Crop handler Ceres Global Ag Corp. is pausing construction of a canola processing plant in Northgate, Saskatchewan, citing “inflationary pressures resulting in higher costs than initially projected and shifting macroeconomic conditions.”

  • Ceres is also terminating contracts related to facility’s design and construction, which will result in fourth-quarter impairment charge in the range of $25 million to $30 million, Minneapolis-based company says in a Friday release
    • NOTE: Company said on May 11 that the project was “on track”
  • Ceres continues to explore “some sort” of canola crush project, but isn’t guaranteeing it will come to fruition
  • Move follows multiple announcements for new oilseed-processing and renewable diesel plants planned for North America in the coming years

Russian Wheat Exports Drop 5.5% So Far This Season: IFX

Russian wheat shipments totaled 36m tons so far in the 2021-22 season through June 26, down 5.5% from the same period a year earlier, Interfax reported, citing comments from Russian Grain Union analyst Elena Turina.

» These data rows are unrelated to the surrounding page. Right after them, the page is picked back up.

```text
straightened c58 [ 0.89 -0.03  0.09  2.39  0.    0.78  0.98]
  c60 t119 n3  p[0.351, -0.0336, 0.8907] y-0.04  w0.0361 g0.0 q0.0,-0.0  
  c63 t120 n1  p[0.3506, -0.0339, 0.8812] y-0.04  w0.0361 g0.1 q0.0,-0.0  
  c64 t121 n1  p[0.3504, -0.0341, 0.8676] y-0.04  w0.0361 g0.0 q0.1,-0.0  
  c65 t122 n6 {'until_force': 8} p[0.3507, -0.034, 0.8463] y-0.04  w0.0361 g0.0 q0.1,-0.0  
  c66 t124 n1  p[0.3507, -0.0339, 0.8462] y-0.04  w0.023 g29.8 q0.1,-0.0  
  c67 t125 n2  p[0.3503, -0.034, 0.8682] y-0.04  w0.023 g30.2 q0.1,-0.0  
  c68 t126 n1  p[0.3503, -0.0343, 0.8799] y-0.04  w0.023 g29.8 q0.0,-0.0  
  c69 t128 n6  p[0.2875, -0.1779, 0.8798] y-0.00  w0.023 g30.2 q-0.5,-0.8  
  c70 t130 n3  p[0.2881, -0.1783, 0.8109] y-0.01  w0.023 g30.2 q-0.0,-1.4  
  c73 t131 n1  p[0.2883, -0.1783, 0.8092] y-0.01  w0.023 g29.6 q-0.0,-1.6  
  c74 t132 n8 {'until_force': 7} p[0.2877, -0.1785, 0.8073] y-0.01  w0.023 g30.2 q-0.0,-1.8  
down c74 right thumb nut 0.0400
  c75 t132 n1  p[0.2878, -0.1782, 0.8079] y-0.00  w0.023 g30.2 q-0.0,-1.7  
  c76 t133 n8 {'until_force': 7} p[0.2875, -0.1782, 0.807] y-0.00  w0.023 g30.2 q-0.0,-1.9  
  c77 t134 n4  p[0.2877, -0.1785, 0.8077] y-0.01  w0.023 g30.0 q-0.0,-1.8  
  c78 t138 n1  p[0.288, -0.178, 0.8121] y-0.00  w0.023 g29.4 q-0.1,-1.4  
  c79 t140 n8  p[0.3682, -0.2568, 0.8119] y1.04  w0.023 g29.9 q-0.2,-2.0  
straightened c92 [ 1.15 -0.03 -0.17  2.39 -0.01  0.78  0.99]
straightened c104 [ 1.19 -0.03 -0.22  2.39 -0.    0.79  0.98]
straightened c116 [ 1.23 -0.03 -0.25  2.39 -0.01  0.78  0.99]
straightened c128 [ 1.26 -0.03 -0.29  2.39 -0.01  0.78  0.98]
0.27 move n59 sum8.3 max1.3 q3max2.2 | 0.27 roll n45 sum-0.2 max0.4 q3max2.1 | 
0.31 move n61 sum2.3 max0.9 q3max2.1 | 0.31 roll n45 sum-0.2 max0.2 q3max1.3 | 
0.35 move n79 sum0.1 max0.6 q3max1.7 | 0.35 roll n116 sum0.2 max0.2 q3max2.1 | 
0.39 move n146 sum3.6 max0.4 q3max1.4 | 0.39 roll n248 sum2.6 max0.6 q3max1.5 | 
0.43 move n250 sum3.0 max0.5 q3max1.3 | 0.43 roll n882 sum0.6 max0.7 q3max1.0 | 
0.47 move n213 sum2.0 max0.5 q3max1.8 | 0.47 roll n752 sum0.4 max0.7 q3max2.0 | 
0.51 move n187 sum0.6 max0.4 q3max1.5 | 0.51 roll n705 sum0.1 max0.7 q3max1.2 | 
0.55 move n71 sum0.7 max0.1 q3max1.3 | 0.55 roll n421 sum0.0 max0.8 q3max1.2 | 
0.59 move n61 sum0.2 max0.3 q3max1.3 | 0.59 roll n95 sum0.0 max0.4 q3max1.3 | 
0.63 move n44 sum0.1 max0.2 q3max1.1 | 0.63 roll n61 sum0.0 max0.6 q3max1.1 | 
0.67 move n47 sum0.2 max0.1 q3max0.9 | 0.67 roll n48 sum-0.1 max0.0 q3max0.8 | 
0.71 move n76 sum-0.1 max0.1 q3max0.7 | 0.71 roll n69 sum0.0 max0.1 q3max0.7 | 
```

  • Total grain exports stand at 43m tons, down 12% y/y
  • NOTE: The new season begins on July 1

Strategie Grains raises EU rapeseed crop outlook, sunseed unchanged

Strategie Grains has raised its forecast for this year’s European Union rapeseed harvest to 18.3 million tonnes, from 18.2 million predicted a month ago and now nearly 8% above last year’s crop, the consultancy said.

The upward revision reflected good yield prospects in the Czech Republic and the Baltic states, as well as increased area estimates for Sweden and France, it said in an oilseed report.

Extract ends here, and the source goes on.